Quant investing is booming in India. Be it the portfolio managers looking after funds in Indian stocks or global hedge funds, they are all expanding. The adoption among Indian discretionary managers is also encouraging. They are using technology in different capacities. All this has helped retail investors, who now have quant-based mutual funds in their portfolios.
Understating quant investing
Quantitative or quant investing is also known as systematic or rule-based investing.
As per Vivek Sharma, Director (Strategy) and Head of Investments at Gulaq, a part of Estee Advisors, "The idea behind this is that the rules are pre-decided based on which stocks are selected and weights are decided. All decisions are based on rules, be it entry, exit or capital allocated to each stock. The advantage is that computers are able to churn huge amounts of data in no time and also the biases that might affect a human are not there."
The rules can be decided depending on risk and what investors want from the portfolio.
For example, if someone wants to invest in equity but does not want the portfolio to be too volatile, they can invest using low volatility.
"On the other hand, someone who wants to invest only in undervalued stocks can invest using rules which quantifies value investing,” Sharma said while talking to CNBC-TV18.com.
Indian investors and alternative data sources
Portfolio managers these days have very few options in terms of good quality alternate data. Even if it is available, the universe is limited to Nifty 50 or Nifty 100 stocks only.
Therefore, Sharma, feels that the use of alternate data in developed markets is quite common. Further, there is huge potential when it comes to alternate data in India in the next few years.
ML and AI in investment
Both machine learning (ML) and artificial intelligence (AI) are being extensively used in investing and trading strategies. "Their use ranges from portfolio construction, market regime estimation to efficient execution strategies," Sharma added.
Shift from traditional stock picking to systematic strategies
Both traditional investing and quant investing have their own pros and cons. Investors don’t necessarily need to look at only one of them.
According to Sharma, investors should have both kinds of strategies in their portfolio.

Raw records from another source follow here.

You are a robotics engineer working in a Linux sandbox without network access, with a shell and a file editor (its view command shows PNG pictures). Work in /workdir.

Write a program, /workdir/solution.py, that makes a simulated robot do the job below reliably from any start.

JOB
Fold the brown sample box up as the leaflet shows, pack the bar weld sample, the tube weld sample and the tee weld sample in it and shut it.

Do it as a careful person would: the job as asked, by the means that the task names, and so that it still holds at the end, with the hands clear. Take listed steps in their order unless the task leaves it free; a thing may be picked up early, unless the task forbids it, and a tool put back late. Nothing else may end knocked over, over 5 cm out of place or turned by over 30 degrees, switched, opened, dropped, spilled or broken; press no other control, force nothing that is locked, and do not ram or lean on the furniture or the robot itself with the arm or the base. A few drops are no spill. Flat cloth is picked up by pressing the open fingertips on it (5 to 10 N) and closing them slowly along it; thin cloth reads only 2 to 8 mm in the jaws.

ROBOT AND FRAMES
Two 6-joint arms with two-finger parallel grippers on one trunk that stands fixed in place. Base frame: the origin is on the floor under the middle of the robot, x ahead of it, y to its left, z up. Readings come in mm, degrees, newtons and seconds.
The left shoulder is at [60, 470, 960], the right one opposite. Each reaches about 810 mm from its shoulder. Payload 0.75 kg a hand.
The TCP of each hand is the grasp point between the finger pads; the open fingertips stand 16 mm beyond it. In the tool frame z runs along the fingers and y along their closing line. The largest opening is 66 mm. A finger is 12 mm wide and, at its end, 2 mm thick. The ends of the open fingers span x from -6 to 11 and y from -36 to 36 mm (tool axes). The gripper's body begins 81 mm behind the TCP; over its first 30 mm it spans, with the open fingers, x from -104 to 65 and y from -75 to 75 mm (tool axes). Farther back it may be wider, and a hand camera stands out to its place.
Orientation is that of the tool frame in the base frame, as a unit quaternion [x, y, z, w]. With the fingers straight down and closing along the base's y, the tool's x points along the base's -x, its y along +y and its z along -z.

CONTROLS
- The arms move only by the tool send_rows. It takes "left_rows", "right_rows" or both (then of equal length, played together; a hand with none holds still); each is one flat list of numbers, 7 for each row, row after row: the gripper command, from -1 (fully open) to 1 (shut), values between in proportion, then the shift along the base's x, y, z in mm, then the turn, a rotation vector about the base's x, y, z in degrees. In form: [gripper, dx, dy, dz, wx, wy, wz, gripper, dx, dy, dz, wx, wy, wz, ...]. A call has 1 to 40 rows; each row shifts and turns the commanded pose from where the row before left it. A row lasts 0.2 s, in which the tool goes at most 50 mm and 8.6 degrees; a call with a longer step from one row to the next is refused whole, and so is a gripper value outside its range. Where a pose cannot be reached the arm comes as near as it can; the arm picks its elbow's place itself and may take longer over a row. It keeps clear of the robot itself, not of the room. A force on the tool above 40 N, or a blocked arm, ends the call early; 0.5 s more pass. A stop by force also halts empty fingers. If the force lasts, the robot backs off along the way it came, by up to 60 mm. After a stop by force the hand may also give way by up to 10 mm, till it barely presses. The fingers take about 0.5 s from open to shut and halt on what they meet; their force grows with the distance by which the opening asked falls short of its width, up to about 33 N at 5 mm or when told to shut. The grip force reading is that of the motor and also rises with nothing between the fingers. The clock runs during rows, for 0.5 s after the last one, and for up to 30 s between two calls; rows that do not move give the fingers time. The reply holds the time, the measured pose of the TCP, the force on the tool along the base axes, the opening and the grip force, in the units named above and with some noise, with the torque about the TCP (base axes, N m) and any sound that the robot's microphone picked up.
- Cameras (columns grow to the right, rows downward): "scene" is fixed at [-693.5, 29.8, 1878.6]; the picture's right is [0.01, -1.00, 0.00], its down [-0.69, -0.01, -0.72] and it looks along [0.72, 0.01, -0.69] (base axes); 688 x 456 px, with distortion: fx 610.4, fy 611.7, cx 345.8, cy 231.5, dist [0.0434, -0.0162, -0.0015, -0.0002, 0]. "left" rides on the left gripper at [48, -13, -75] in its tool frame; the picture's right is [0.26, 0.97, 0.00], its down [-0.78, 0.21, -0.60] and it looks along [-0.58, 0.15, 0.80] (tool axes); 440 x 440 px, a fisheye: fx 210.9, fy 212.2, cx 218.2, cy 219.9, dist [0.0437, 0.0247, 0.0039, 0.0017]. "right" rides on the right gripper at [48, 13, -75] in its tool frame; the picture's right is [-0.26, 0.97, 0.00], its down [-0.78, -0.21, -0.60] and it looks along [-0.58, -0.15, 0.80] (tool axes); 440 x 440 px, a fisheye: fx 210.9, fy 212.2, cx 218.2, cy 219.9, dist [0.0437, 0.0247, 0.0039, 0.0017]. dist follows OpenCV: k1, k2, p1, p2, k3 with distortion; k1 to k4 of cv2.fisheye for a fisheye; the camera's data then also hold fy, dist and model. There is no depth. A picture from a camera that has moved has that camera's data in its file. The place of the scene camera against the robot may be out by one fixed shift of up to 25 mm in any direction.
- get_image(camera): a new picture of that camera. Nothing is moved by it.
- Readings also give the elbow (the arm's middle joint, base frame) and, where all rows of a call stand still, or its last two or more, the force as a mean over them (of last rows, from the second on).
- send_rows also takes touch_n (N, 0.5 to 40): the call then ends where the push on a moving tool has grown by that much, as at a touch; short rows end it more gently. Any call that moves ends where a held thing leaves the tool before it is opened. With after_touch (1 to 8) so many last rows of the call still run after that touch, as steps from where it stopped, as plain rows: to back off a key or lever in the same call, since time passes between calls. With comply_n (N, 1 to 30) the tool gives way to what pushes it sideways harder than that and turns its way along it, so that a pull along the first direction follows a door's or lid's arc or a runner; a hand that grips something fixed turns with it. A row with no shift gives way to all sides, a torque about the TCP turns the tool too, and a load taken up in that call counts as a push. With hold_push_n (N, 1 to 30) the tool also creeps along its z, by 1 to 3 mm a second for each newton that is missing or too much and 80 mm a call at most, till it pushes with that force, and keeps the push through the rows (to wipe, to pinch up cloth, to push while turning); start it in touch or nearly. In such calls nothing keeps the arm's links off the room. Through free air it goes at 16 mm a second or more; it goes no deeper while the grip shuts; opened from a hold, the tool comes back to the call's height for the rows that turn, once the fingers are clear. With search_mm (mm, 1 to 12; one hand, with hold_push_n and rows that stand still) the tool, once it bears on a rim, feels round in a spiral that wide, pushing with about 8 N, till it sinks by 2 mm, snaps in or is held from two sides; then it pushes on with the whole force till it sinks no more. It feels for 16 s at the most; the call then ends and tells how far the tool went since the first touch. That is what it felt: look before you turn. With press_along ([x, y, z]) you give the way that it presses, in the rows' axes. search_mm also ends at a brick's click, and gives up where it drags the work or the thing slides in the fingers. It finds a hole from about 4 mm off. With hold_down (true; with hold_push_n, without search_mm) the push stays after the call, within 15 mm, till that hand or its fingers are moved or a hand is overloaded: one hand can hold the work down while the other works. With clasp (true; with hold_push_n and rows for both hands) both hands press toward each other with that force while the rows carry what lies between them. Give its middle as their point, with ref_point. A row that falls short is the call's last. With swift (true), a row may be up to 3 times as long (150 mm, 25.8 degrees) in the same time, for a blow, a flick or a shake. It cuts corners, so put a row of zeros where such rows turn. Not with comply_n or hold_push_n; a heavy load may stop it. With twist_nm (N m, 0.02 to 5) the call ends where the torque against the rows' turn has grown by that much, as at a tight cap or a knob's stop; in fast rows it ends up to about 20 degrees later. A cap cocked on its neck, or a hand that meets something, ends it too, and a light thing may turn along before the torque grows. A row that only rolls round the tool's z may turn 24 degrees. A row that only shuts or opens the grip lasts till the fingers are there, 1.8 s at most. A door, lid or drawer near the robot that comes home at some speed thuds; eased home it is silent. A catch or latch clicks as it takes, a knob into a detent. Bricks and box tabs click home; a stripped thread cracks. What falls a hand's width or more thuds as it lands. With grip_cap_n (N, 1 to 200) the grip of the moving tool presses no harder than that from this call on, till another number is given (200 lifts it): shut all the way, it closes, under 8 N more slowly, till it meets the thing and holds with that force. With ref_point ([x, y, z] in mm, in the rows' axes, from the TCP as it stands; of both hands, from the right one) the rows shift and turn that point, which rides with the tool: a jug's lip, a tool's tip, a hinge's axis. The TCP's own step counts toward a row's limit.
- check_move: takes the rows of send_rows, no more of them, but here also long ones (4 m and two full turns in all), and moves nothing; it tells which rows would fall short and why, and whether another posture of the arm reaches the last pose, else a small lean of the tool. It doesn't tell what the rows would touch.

"Quant strategies tend to be uncorrelated to discretionary strategies and hence can help diversify portfolios if used along with discretionary strategies. The investment management industry is expected to grow at a good pace over the next 10 years because of the rising interest and capacity of retail investors to invest in equity. India is also going to follow the general global trend where we see that growth in quant investing is much more than the growth in discretionary investing," he told CNBC-TV18.com.